The thing that has always struck me about the previous guidance (and this one, now) is that the CIOT (the senior 'sister' body of the ATT didn't support it, but go along with the consensus CCAB/HMRC position - what does that tell you?)

http://www.att.org.uk/attach.pl/441/533/UITF%2040-draft%20of%2021%20November.pdf

I've just read the document and think their tax is shoddy and in the key place too.

Their argument in many cases relies on a far-fetched interpretation ('proved' by highlighting certain paragraphs from the accounting standards) that the UITF's Abstracts are not worth the paper they're written on.

They conclude this argument in paragraphs 14-16 with the section 'Who is affected?'. They say that as ANG was only codification of existing best practice it doesn't affect people who were following that practice and there is therefore no change in accounting policy or adjustment income under s227 ITTOIA 2005 (if their interpretation is true, I agree with this).

They then go on (in the only paragraph in the document that is in italics - i.e. the most important bit?) to say that the only people who will have adjustment income are those who did not follow best practice in the past.

But this is just plain wrong for tax (and the ATT is supposed to be a tax body!). Section 227(1)(b) requires that for an adjustment to be treated as adjustment income, 'the old basis accorded with the law or practice applicable in relation to the period of account before the change'.

If only businesses that didn't follow the previous best practice have changes in accounting policy, then these changes in accounting policy are NOT adjustment income. [and in particular would not get the 3-6 years' spreading]. They are errors in prior years and would need to be dealt with on some other basis (error or mistake claim, etc.).

For what it's worth, I think the 'consensus' reached makes sense objectively. If we'd always done it this way no-one would be complaining. There is, of course a bringing forward of tax that would otherwise be deferred to a future date by implementing the change in revenue recognition policy (but there are the spreading provisions to help some way towards this.)

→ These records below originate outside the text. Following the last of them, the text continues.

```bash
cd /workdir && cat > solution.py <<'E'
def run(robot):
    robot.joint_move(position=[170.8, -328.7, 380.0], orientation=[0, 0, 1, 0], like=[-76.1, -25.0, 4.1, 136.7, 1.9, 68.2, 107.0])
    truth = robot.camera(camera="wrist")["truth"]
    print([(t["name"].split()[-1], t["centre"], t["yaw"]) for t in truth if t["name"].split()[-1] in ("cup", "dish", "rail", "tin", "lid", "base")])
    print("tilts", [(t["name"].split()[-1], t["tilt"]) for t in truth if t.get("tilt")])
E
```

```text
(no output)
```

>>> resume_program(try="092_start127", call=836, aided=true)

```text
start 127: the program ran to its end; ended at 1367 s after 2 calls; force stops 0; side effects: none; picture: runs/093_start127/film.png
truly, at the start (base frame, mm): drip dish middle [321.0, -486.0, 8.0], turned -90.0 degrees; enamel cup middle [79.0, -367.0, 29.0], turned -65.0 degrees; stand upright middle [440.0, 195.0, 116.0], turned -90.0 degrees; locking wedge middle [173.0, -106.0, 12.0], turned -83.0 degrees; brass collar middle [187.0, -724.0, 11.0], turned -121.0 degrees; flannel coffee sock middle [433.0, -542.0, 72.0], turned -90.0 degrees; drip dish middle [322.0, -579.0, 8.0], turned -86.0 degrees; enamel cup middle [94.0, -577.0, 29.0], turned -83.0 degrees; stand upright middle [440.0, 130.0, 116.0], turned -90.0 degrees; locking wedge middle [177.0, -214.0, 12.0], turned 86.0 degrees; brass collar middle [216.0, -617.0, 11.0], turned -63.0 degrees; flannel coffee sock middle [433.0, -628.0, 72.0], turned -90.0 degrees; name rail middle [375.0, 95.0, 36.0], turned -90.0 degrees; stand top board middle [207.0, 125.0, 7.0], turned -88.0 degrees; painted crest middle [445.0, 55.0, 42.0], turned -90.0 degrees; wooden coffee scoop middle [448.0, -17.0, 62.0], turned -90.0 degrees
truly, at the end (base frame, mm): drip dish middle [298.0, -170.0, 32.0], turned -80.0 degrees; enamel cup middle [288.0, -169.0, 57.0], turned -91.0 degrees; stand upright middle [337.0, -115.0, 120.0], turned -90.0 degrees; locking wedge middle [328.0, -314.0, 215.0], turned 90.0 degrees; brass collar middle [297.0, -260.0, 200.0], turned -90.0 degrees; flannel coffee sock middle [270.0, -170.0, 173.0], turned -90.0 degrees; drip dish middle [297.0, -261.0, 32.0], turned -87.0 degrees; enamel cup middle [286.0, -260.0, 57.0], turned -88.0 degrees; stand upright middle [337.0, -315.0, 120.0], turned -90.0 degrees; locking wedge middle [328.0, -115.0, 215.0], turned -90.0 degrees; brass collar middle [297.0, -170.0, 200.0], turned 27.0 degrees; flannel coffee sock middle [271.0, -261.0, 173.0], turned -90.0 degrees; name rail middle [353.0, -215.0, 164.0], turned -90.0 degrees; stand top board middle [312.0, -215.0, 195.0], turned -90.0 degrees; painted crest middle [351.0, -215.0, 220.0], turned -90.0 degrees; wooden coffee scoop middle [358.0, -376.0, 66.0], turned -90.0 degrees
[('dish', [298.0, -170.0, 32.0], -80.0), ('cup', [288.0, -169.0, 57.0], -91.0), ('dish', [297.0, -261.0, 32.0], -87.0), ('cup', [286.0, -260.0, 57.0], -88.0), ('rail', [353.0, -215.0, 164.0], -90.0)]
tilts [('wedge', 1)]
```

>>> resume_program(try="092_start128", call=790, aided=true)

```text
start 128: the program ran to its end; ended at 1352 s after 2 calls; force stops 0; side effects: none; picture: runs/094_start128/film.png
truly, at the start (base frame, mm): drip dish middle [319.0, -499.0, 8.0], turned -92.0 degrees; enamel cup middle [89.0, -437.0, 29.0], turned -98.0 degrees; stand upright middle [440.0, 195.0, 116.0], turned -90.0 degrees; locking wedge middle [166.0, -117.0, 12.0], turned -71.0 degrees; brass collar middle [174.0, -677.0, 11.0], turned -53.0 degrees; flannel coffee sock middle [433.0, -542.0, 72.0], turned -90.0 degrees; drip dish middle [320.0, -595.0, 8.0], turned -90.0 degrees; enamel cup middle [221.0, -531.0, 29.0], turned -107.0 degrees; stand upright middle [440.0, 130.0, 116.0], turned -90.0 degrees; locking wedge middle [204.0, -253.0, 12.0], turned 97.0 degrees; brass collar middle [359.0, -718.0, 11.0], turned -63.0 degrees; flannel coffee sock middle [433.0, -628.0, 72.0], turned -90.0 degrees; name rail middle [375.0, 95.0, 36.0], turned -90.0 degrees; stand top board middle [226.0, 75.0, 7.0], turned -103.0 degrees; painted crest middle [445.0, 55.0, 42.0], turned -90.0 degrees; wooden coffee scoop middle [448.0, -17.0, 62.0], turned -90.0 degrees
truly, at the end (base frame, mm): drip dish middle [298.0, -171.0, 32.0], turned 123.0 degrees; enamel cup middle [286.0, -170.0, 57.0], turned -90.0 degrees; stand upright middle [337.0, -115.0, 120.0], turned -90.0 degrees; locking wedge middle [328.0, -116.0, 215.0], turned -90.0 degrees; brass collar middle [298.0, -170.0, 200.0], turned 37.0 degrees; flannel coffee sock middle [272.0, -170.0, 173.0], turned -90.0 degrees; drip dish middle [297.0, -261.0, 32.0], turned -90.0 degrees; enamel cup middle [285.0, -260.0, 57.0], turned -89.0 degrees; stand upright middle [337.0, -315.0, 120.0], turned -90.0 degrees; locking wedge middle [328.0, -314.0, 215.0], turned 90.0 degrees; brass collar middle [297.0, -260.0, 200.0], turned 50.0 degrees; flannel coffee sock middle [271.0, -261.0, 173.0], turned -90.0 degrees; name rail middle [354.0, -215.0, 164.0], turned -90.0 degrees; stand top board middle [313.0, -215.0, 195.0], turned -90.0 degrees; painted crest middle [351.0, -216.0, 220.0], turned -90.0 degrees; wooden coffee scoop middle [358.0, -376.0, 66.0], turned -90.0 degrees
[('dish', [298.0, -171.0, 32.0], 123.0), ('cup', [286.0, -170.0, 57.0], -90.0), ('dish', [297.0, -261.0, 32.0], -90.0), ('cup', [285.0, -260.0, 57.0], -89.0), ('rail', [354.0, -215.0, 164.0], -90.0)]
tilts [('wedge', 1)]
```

As Mike (effectively) says in his article, please can we put this argument to bed?

Groundhog Day

Anonymous | | Permalink

Just read Mike's piece, which for those who do not subscribe to Taxation magazine concerns "New guidance" issued by the ATT and AAT on 21st November 2006. The ATT are the Association of "Taxation technicians" and the AAT are the Association of Accounting technicians.

His piece is not about HMRC's guidance; instead, he explains that the ATT and AAT new guidance is not in accordance with that given by the ACCA, ICAEW, ICAS, ICAI, CIMA and CIPFA. So if you are ATT or AAT you may want to consult your association to see what you really should be now doing.

At this point I sincerely eat my own hat. I feel my critiscm of HMRC not getting its helpsheets right is unfair. If the ATT and AAT have still lost the plot then it is not surprising that some at HMRC may also have had a few problems with it all. The HMRC latest guidance does though agree with that of the other bodies now (just not the AAT/ATT).

OK, that's cleared that up. What day did you say it was?